Sixteen was laughing. "Apologies, man. Gotta take my kicks where I can get 'em in here! But you get it now, right?"

Desmond nodded. "That…thing, that was a memory. One of mine."

"Exactly. You're gonna want to keep a lookout for those artifacts in the memories you access when you head through there," Sixteen pointed to the gate with the blue glow. "When you collect enough in a sequence, those doors up the hill will open up. They're physical representations of file folders, in case you care. Inside you'll find the raw data. You'll need to access all of it, in the right order, to reclaim your own long-term memories. Basically you're doing a hard reboot and reloading your operating system from an external hard drive backup. Only the computer is your brain."

"No pressure or anything."

"Nah, if you fuck it up you'll just end up like me. Nothing to worry about."

"Good to know."

Sixteen stood up and stretched, offered Desmond a hand up. "You should probably get going. We've spent too long in here.

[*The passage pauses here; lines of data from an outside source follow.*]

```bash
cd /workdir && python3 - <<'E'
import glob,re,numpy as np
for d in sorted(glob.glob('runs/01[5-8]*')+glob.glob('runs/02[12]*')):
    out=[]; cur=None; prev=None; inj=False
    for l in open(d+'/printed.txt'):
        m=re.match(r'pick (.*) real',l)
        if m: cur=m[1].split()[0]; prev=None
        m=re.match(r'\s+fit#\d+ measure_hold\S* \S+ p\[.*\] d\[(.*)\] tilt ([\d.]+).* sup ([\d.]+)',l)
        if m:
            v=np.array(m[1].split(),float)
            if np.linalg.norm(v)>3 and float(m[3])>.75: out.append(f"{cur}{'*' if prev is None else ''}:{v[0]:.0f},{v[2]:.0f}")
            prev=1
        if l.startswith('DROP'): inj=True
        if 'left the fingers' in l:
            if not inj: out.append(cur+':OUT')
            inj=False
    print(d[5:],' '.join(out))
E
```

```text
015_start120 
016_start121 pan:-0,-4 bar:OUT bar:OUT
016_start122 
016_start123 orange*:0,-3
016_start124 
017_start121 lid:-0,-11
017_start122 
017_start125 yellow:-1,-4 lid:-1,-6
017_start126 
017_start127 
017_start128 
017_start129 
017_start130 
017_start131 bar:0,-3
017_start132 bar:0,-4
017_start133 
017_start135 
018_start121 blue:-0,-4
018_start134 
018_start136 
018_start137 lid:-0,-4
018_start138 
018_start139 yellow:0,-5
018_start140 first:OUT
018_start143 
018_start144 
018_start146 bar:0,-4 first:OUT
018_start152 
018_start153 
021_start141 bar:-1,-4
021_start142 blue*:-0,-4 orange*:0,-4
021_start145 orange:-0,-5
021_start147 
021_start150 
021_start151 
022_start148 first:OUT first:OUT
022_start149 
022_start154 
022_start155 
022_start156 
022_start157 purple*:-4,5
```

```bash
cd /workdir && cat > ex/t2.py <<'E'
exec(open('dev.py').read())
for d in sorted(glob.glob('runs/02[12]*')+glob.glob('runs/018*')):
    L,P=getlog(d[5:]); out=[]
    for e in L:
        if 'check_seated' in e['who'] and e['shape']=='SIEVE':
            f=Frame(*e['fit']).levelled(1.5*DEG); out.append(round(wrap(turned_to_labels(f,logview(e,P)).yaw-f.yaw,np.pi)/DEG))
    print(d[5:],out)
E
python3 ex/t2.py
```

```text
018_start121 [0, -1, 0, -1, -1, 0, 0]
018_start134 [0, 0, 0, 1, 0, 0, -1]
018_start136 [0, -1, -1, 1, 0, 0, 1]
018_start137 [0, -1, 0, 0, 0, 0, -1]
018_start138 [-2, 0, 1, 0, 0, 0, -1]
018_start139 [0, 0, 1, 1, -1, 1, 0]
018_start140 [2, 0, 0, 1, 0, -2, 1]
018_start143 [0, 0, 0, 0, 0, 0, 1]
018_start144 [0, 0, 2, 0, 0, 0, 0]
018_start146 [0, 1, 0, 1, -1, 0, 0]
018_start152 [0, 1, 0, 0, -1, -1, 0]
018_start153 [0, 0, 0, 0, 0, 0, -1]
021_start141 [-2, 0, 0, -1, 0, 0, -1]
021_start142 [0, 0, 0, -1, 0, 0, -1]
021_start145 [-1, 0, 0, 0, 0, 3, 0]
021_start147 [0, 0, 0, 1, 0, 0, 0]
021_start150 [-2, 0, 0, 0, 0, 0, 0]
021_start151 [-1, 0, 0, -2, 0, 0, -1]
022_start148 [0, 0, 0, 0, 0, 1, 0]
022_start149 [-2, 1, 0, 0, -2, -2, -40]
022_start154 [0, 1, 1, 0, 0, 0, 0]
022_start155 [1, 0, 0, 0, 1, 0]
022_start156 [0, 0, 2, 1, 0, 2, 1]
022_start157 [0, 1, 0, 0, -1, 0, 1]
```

The Animus'll be sending through an antivirus program and you do not want to be here when it scans this file."

"What about you?" Desmond accepted the hand. Sixteen was almost exactly his same height, and they ended up eye-to-eye.

"Eh, I'll be fine. I've got lots of little hidey-holes scattered around this thing's hard drive. Since I don't have to worry about waking up anymore, it makes it easier. Oh, that reminds me," Sixteen let go of his hand and grabbed his shoulders. "This isn't normal operations, got that?"

"No, we've only spent the last half hour talking about that very thing. So of course I don't got it."

Sixteen shook his head. "I'm dead serious here, Desmond. You're not experiencing things through the memories anymore, you're experiencing them in the memories. As far as your brain's concerned, this shit's happening. Not like usual, when you've got the programming between you and whatever's going on in your ancestor's life. If you get hurt in here now – or I should say when, actually, given our lineage – the effects are gonna show up on your real body out there. Not exactly the same, obviously. But-"

Desmond cut him off, brushed away his hands, "I already know about that."

"Ah. You were getting the ghosts, huh? Guess they were working you pretty hard if it only took you a few months to see them."

"Yeah. I was wondering why they named it the bleeding effect. Seemed kind of sinister. Turns out it was pretty literal."

"Guess I don't have to tell you, you might not wake up in the best shape."

"Whatever. I'll take it over not waking up at all."

His predecessor looked him up and down with a thoughtful expression. "Yeah, I think you'll be able to handle it." The air around them, previously damp with sea mist, took on a strangely dry, metallic smell. Sixteen glanced at the sky. "Okay, we've officially outstayed our welcome. Get going, but don't stay in the memories too long either. Once you get in there you'll be able to access a kind of super-basic user menu, use it to get back out here a couple times every sequence. I'll meet you. Gotta keep moving around to stay ahead of the system. And hey, good luck!" With that, Sixteen's form froze in place. The color faded out of it, then it disappeared, starting in the middle and spreading outwards.

Desmond could see something coming over the horizon. It looked a lot like a giant wave. He definitely didn't want to stick around to find out what would happen when it reached the island. Giving himself no time to change his mind, he ran through the glowing blue gate.